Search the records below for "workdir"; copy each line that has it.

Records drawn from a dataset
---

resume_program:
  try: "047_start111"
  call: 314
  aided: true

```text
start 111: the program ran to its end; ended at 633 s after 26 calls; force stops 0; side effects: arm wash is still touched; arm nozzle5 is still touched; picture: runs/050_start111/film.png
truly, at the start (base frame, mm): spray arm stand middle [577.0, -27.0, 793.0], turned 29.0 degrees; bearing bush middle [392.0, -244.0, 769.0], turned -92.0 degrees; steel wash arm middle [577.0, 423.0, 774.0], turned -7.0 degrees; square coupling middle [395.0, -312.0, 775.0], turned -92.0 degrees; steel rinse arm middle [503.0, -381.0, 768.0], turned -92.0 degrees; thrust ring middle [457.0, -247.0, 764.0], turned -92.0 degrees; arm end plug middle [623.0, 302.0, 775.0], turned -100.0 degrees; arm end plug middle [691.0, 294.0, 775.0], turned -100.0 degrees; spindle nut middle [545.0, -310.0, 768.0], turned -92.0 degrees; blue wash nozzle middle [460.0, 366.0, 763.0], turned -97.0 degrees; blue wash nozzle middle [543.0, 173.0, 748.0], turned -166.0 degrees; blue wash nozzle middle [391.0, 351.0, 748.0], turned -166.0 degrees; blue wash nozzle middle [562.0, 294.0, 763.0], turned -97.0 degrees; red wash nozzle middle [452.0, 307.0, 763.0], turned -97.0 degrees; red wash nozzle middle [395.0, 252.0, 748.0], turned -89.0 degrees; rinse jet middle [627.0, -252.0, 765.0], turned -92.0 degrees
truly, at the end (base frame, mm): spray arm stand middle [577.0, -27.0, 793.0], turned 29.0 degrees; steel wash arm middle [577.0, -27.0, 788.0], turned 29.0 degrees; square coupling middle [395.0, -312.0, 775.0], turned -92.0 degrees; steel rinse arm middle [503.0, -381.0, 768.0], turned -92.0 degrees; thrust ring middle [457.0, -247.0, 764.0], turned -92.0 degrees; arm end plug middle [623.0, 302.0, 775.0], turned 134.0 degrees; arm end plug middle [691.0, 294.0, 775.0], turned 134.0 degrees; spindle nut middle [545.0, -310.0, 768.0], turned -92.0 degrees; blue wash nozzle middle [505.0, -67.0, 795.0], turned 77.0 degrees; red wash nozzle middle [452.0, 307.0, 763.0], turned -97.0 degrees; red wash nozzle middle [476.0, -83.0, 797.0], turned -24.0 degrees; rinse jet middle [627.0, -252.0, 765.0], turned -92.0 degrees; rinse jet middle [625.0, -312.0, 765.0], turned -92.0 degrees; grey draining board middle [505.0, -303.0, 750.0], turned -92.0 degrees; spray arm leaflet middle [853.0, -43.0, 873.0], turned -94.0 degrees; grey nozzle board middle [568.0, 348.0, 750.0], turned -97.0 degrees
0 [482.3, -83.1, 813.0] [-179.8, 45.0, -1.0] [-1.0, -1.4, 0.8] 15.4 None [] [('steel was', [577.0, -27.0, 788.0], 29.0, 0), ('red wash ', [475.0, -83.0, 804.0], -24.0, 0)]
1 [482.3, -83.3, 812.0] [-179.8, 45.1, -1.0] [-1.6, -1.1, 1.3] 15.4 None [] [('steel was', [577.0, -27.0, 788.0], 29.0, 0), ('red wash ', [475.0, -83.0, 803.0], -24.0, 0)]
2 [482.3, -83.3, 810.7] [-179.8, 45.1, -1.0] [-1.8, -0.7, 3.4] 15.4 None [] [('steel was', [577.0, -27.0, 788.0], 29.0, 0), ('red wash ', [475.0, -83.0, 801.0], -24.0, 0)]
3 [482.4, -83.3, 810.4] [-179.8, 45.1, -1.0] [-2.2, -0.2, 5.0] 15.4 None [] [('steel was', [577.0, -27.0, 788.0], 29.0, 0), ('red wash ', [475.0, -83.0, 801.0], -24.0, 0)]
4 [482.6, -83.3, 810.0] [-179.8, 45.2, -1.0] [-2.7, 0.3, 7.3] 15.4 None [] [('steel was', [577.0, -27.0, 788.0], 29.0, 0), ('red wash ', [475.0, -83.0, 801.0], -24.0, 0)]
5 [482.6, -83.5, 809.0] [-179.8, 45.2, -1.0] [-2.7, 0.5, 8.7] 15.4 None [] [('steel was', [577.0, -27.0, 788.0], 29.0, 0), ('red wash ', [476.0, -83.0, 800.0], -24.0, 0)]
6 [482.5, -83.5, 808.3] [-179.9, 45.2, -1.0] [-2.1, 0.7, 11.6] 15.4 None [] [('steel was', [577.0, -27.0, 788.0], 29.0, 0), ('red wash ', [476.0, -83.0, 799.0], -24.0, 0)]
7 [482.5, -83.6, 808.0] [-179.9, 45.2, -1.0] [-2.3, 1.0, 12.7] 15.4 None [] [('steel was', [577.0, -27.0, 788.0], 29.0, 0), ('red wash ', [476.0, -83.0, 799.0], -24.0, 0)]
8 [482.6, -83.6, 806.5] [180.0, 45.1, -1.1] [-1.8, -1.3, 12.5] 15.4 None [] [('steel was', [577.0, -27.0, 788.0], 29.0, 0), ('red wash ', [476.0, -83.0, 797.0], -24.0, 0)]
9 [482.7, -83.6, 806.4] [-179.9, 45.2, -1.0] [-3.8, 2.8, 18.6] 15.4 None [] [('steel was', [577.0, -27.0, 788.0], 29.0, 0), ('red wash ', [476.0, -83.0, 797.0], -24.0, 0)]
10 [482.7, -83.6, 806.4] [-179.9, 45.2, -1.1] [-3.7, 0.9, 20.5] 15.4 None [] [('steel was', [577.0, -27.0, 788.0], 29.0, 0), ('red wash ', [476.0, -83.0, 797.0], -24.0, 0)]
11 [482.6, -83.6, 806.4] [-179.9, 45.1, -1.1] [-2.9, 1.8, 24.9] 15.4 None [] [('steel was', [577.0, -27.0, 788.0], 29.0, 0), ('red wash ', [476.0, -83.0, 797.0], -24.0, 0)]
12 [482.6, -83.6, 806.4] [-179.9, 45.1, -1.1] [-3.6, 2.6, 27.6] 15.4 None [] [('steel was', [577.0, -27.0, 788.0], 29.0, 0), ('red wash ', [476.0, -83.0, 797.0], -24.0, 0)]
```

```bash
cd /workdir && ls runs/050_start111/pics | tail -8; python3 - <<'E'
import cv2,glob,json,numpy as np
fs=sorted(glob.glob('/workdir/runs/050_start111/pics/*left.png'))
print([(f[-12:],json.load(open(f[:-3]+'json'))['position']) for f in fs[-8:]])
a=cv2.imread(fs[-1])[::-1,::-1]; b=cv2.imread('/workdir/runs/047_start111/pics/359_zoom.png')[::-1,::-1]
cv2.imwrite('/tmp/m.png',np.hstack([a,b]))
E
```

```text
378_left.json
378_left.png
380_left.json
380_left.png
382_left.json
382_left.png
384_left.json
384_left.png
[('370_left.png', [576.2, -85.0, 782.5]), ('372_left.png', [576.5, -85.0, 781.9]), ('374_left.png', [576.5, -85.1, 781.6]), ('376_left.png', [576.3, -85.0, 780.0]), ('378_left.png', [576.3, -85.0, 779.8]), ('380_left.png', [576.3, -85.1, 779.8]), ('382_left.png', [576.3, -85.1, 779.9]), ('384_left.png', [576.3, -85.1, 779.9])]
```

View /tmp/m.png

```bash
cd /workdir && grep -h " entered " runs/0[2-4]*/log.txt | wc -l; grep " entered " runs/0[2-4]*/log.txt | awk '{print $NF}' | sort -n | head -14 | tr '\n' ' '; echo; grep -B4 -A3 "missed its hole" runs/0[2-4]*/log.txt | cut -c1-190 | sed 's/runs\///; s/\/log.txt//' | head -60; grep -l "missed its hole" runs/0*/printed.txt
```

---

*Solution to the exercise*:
cd /workdir && ls runs/050_start111/pics | tail -8; python3 - <<'E'
fs=sorted(glob.glob('/workdir/runs/050_start111/pics/*left.png'))
a=cv2.imread(fs[-1])[::-1,::-1]; b=cv2.imread('/workdir/runs/047_start111/pics/359_zoom.png')[::-1,::-1]
cd /workdir && grep -h " entered " runs/0[2-4]*/log.txt | wc -l; grep " entered " runs/0[2-4]*/log.txt | awk '{print $NF}' | sort -n | head -14 | tr '\n' ' '; echo; grep -B4 -A3 "missed its hole" runs/0[2-4]*/log.txt | cut -c1-190 | sed 's/runs\///; s/\/log.txt//' | head -60; grep -l "missed its hole" runs/0*/printed.txt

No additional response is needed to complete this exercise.